Rheology, Thixotropic Fluids and Ketchup! The perfect recipe for a holiday special!... Right?






Further Discussion of Apparatus:

The device used in the PRX paper was called a “stroke-probe” and it was literally basically a fancy tuning fork with a glass bead glued to it and this glass bead would be touched ever so gently to the surface of ice and thus play the role of our skate top layer. And this tuning fork could be driven into motion at a certain precise oscillating frequency… because ya know… again, it's a tuning fork. And as it oscillates back and forth it basically skates across this thin layer of meltwater.

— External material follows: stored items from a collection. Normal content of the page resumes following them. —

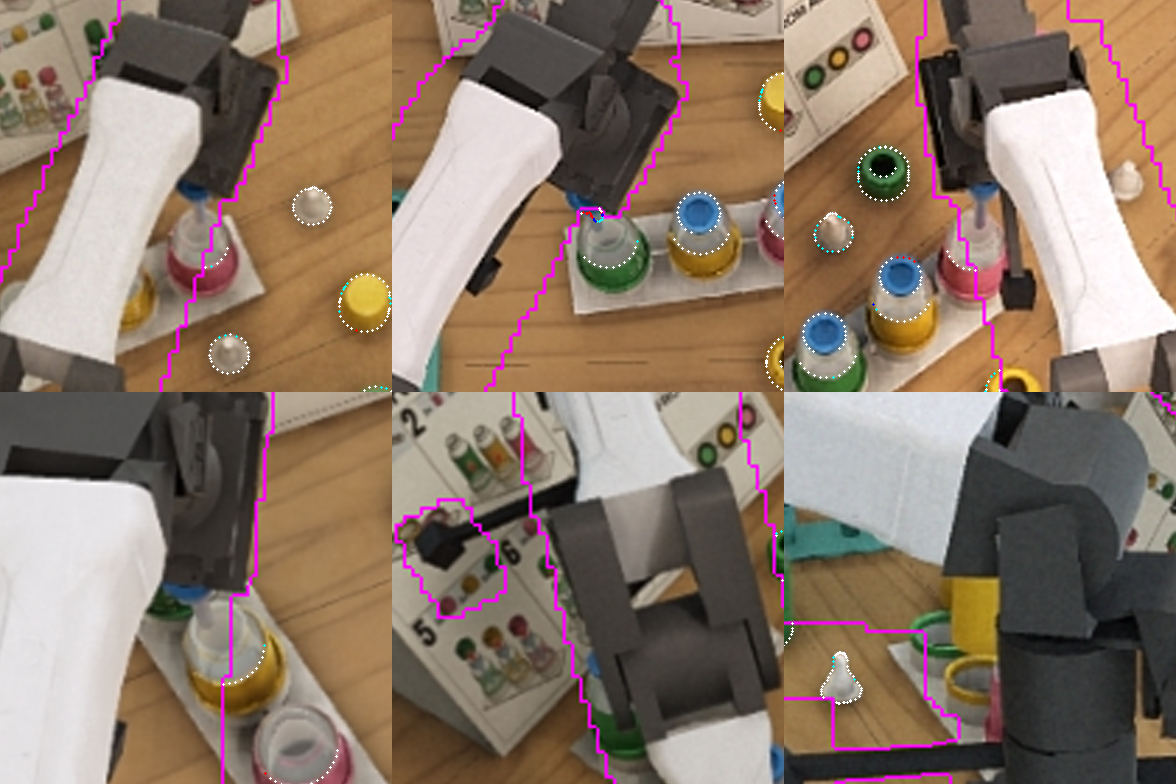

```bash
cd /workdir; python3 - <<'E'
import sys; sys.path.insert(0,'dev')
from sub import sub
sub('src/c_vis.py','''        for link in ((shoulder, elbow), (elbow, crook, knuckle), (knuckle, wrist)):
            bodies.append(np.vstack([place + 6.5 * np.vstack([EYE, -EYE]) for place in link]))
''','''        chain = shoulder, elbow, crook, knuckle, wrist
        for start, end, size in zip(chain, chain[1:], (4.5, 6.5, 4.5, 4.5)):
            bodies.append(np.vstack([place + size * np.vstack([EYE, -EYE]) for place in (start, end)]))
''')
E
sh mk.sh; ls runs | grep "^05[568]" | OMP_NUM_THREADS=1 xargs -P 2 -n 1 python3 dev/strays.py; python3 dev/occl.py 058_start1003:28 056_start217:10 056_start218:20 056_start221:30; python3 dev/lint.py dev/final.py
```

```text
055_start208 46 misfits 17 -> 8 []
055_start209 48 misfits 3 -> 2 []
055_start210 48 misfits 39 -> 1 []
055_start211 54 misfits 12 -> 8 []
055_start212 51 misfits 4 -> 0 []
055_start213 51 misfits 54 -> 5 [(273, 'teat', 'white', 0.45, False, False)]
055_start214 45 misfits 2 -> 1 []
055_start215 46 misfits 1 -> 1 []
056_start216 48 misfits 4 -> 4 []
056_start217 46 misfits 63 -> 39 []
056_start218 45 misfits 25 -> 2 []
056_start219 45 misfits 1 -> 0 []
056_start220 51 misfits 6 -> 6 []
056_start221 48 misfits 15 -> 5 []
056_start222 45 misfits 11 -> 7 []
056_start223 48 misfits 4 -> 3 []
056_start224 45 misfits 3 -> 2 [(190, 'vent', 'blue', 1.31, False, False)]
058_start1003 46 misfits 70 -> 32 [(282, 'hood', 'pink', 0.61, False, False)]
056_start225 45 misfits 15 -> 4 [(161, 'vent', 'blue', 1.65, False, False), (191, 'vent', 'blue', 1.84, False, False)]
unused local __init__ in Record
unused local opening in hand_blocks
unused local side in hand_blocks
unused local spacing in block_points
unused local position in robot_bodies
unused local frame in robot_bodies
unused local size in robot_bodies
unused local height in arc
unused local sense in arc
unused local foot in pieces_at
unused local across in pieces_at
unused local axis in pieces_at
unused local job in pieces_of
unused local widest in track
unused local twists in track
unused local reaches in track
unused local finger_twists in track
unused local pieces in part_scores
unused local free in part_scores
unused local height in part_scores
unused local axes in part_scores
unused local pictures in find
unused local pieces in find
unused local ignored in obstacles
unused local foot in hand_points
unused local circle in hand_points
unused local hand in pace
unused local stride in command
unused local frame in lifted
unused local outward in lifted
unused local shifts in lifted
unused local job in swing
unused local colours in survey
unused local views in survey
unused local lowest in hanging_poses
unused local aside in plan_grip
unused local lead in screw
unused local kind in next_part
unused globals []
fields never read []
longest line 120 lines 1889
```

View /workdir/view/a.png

And because a tuning fork is such a high quality oscillator, by having a kind of feedback bit of electrical circuity that actively varies the driving force oscillating the fork in order to keep the resonant frequency constant, they can take that data (necessary change in driving force needed to maintain the resonant frequency) they get a measure of the physical drag on the end of the bead and thus a measure of VISCOSITY. Also by varying the driving force and thus amplitude of the oscillation (i.e. how far it swings back and forth) while maintaining the same oscillation frequency they could vary the speed of the glass bead as it skates and thus get a measure of shear rate under different conditions.

But this wasn't the end of it. Tuning forks actually have MULTIPLE resonances and overtones, and especially when you consider that they can oscillate not just in the transverse (i.e. left-right) direction, but also the normal (i.e. up-down) direction. And exploiting this, they used a second oscillator driver to drive the tuning fork at a different resonance in this direction simultaneously. Though only slightly. Where in the transverse direction the fork was moving back and forth with an amplitude of about 10 microns, in the up-down direction it was only moving about 50 NANOmeters, so it's moving up and down about a thousand times less than it's moving left to right.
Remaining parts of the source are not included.